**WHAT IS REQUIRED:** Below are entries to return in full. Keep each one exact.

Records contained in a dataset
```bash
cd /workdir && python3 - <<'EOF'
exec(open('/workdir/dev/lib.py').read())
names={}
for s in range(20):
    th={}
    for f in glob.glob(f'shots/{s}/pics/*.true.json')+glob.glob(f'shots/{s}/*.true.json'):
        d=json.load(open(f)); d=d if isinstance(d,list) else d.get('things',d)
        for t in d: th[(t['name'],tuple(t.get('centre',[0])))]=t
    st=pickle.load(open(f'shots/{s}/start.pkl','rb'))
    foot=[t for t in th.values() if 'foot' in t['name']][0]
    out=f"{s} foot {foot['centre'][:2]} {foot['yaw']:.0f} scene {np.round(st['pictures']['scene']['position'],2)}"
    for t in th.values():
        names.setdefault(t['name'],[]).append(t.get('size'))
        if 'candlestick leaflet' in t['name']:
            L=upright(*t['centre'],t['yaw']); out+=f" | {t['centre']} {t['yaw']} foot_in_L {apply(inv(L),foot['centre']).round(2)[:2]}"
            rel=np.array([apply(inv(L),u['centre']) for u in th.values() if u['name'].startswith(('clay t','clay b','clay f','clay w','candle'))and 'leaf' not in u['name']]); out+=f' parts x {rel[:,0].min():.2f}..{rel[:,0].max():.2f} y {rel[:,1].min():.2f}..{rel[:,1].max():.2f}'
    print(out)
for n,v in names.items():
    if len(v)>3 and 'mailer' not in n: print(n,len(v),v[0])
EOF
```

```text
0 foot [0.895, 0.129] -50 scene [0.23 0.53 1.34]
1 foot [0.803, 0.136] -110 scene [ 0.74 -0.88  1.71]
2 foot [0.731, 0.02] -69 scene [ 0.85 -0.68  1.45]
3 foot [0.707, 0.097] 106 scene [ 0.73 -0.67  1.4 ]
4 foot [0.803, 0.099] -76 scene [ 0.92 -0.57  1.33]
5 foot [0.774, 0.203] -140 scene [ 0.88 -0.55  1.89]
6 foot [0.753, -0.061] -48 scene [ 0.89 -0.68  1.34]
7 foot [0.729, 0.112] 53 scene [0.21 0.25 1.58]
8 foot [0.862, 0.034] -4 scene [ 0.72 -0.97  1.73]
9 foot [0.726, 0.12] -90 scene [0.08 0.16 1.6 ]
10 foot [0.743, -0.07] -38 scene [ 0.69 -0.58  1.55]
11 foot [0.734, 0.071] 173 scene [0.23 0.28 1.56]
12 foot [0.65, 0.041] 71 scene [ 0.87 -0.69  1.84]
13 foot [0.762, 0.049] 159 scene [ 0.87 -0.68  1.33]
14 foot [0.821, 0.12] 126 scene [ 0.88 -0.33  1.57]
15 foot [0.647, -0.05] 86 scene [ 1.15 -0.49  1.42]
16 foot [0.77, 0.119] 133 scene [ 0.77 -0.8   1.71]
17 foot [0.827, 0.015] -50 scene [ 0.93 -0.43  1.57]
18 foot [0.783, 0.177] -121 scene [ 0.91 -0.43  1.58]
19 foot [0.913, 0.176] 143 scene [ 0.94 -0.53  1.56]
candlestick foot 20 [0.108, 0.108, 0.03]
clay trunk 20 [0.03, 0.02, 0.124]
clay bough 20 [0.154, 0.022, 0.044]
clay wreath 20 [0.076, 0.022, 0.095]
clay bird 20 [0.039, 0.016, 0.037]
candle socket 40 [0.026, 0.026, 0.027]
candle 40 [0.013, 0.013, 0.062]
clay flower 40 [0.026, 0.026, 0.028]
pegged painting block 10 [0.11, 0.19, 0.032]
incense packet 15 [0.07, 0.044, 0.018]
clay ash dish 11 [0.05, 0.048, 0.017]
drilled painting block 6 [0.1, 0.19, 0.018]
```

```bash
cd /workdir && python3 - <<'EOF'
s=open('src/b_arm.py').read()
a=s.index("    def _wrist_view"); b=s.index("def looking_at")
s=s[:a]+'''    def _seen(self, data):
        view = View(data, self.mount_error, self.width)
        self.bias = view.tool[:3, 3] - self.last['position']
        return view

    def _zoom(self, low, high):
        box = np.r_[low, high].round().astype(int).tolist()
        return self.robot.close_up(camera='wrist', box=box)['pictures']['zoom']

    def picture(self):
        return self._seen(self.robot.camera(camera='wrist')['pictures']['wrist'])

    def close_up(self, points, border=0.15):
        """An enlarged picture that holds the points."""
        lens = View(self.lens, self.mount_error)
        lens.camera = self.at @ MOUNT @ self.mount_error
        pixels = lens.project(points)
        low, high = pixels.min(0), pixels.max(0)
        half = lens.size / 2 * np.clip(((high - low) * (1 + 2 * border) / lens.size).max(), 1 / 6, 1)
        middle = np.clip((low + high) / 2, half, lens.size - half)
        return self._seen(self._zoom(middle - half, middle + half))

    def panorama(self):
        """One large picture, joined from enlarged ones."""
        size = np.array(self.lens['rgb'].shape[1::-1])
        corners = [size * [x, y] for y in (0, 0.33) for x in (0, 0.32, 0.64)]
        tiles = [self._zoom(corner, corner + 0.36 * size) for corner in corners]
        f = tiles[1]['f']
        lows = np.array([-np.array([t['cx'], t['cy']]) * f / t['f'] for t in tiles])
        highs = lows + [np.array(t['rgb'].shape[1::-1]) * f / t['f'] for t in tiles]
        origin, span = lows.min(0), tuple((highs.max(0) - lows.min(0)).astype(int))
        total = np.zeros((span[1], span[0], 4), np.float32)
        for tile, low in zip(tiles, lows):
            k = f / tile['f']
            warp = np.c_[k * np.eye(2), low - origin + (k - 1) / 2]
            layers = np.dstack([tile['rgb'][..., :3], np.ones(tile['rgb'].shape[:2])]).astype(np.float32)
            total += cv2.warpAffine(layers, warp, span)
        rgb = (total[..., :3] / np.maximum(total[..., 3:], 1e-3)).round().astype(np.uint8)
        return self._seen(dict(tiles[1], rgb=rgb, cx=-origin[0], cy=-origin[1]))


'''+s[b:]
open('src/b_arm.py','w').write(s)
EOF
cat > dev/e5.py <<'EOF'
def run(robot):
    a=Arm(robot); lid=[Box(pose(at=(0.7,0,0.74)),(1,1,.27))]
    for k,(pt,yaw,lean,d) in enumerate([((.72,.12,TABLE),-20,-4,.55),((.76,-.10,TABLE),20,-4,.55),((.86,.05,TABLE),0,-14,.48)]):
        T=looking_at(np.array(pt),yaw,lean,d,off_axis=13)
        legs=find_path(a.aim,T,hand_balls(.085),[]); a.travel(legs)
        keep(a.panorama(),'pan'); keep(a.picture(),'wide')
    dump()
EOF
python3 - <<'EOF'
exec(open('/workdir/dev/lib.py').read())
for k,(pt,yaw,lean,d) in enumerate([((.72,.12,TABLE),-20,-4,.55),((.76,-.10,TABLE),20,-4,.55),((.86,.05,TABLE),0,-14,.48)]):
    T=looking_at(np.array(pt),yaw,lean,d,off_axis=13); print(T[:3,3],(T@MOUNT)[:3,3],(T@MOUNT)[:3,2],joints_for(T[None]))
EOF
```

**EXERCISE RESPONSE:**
```bash
cd /workdir && python3 - <<'EOF'
exec(open('/workdir/dev/lib.py').read())
names={}
for s in range(20):
    th={}
    for f in glob.glob(f'shots/{s}/pics/*.true.json')+glob.glob(f'shots/{s}/*.true.json'):
        d=json.load(open(f)); d=d if isinstance(d,list) else d.get('things',d)
        for t in d: th[(t['name'],tuple(t.get('centre',[0])))]=t
    st=pickle.load(open(f'shots/{s}/start.pkl','rb'))
    foot=[t for t in th.values() if 'foot' in t['name']][0]
    out=f"{s} foot {foot['centre'][:2]} {foot['yaw']:.0f} scene {np.round(st['pictures']['scene']['position'],2)}"
    for t in th.values():
        names.setdefault(t['name'],[]).append(t.get('size'))
        if 'candlestick leaflet' in t['name']:
            L=upright(*t['centre'],t['yaw']); out+=f" | {t['centre']} {t['yaw']} foot_in_L {apply(inv(L),foot['centre']).round(2)[:2]}"
            rel=np.array([apply(inv(L),u['centre']) for u in th.values() if u['name'].startswith(('clay t','clay b','clay f','clay w','candle'))and 'leaf' not in u['name']]); out+=f' parts x {rel[:,0].min():.2f}..{rel[:,0].max():.2f} y {rel[:,1].min():.2f}..{rel[:,1].max():.2f}'
    print(out)
for n,v in names.items():
    if len(v)>3 and 'mailer' not in n: print(n,len(v),v[0])
EOF
```

```text
0 foot [0.895, 0.129] -50 scene [0.23 0.53 1.34]
1 foot [0.803, 0.136] -110 scene [ 0.74 -0.88  1.71]
2 foot [0.731, 0.02] -69 scene [ 0.85 -0.68  1.45]
3 foot [0.707, 0.097] 106 scene [ 0.73 -0.67  1.4 ]
4 foot [0.803, 0.099] -76 scene [ 0.92 -0.57  1.33]
5 foot [0.774, 0.203] -140 scene [ 0.88 -0.55  1.89]
6 foot [0.753, -0.061] -48 scene [ 0.89 -0.68  1.34]
7 foot [0.729, 0.112] 53 scene [0.21 0.25 1.58]
8 foot [0.862, 0.034] -4 scene [ 0.72 -0.97  1.73]
9 foot [0.726, 0.12] -90 scene [0.08 0.16 1.6 ]
10 foot [0.743, -0.07] -38 scene [ 0.69 -0.58  1.55]
11 foot [0.734, 0.071] 173 scene [0.23 0.28 1.56]
12 foot [0.65, 0.041] 71 scene [ 0.87 -0.69  1.84]
13 foot [0.762, 0.049] 159 scene [ 0.87 -0.68  1.33]
14 foot [0.821, 0.12] 126 scene [ 0.88 -0.33  1.57]
15 foot [0.647, -0.05] 86 scene [ 1.15 -0.49  1.42]
16 foot [0.77, 0.119] 133 scene [ 0.77 -0.8   1.71]
17 foot [0.827, 0.015] -50 scene [ 0.93 -0.43  1.57]
18 foot [0.783, 0.177] -121 scene [ 0.91 -0.43  1.58]
19 foot [0.913, 0.176] 143 scene [ 0.94 -0.53  1.56]
candlestick foot 20 [0.108, 0.108, 0.03]
clay trunk 20 [0.03, 0.02, 0.124]
clay bough 20 [0.154, 0.022, 0.044]
clay wreath 20 [0.076, 0.022, 0.095]
clay bird 20 [0.039, 0.016, 0.037]
candle socket 40 [0.026, 0.026, 0.027]
candle 40 [0.013, 0.013, 0.062]
clay flower 40 [0.026, 0.026, 0.028]
pegged painting block 10 [0.11, 0.19, 0.032]
incense packet 15 [0.07, 0.044, 0.018]
clay ash dish 11 [0.05, 0.048, 0.017]
drilled painting block 6 [0.1, 0.19, 0.018]
```

```bash
cd /workdir && python3 - <<'EOF'
s=open('src/b_arm.py').read()
a=s.index("    def _wrist_view"); b=s.index("def looking_at")
s=s[:a]+'''    def _seen(self, data):
        view = View(data, self.mount_error, self.width)
        self.bias = view.tool[:3, 3] - self.last['position']
        return view

    def _zoom(self, low, high):
        box = np.r_[low, high].round().astype(int).tolist()
        return self.robot.close_up(camera='wrist', box=box)['pictures']['zoom']

    def picture(self):
        return self._seen(self.robot.camera(camera='wrist')['pictures']['wrist'])

    def close_up(self, points, border=0.15):
        """An enlarged picture that holds the points."""
        lens = View(self.lens, self.mount_error)
        lens.camera = self.at @ MOUNT @ self.mount_error
        pixels = lens.project(points)
        low, high = pixels.min(0), pixels.max(0)
        half = lens.size / 2 * np.clip(((high - low) * (1 + 2 * border) / lens.size).max(), 1 / 6, 1)
        middle = np.clip((low + high) / 2, half, lens.size - half)
        return self._seen(self._zoom(middle - half, middle + half))

    def panorama(self):
        """One large picture, joined from enlarged ones."""
        size = np.array(self.lens['rgb'].shape[1::-1])
        corners = [size * [x, y] for y in (0, 0.33) for x in (0, 0.32, 0.64)]
        tiles = [self._zoom(corner, corner + 0.36 * size) for corner in corners]
        f = tiles[1]['f']
        lows = np.array([-np.array([t['cx'], t['cy']]) * f / t['f'] for t in tiles])
        highs = lows + [np.array(t['rgb'].shape[1::-1]) * f / t['f'] for t in tiles]
        origin, span = lows.min(0), tuple((highs.max(0) - lows.min(0)).astype(int))
        total = np.zeros((span[1], span[0], 4), np.float32)
        for tile, low in zip(tiles, lows):
            k = f / tile['f']
            warp = np.c_[k * np.eye(2), low - origin + (k - 1) / 2]
            layers = np.dstack([tile['rgb'][..., :3], np.ones(tile['rgb'].shape[:2])]).astype(np.float32)
            total += cv2.warpAffine(layers, warp, span)
        rgb = (total[..., :3] / np.maximum(total[..., 3:], 1e-3)).round().astype(np.uint8)
        return self._seen(dict(tiles[1], rgb=rgb, cx=-origin[0], cy=-origin[1]))


'''+s[b:]
open('src/b_arm.py','w').write(s)
EOF
cat > dev/e5.py <<'EOF'
def run(robot):
    a=Arm(robot); lid=[Box(pose(at=(0.7,0,0.74)),(1,1,.27))]
    for k,(pt,yaw,lean,d) in enumerate([((.72,.12,TABLE),-20,-4,.55),((.76,-.10,TABLE),20,-4,.55),((.86,.05,TABLE),0,-14,.48)]):
        T=looking_at(np.array(pt),yaw,lean,d,off_axis=13)
        legs=find_path(a.aim,T,hand_balls(.085),[]); a.travel(legs)
        keep(a.panorama(),'pan'); keep(a.picture(),'wide')
    dump()
EOF
python3 - <<'EOF'
exec(open('/workdir/dev/lib.py').read())
for k,(pt,yaw,lean,d) in enumerate([((.72,.12,TABLE),-20,-4,.55),((.76,-.10,TABLE),20,-4,.55),((.86,.05,TABLE),0,-14,.48)]):
    T=looking_at(np.array(pt),yaw,lean,d,off_axis=13); print(T[:3,3],(T@MOUNT)[:3,3],(T@MOUNT)[:3,2],joints_for(T[None]))
EOF
```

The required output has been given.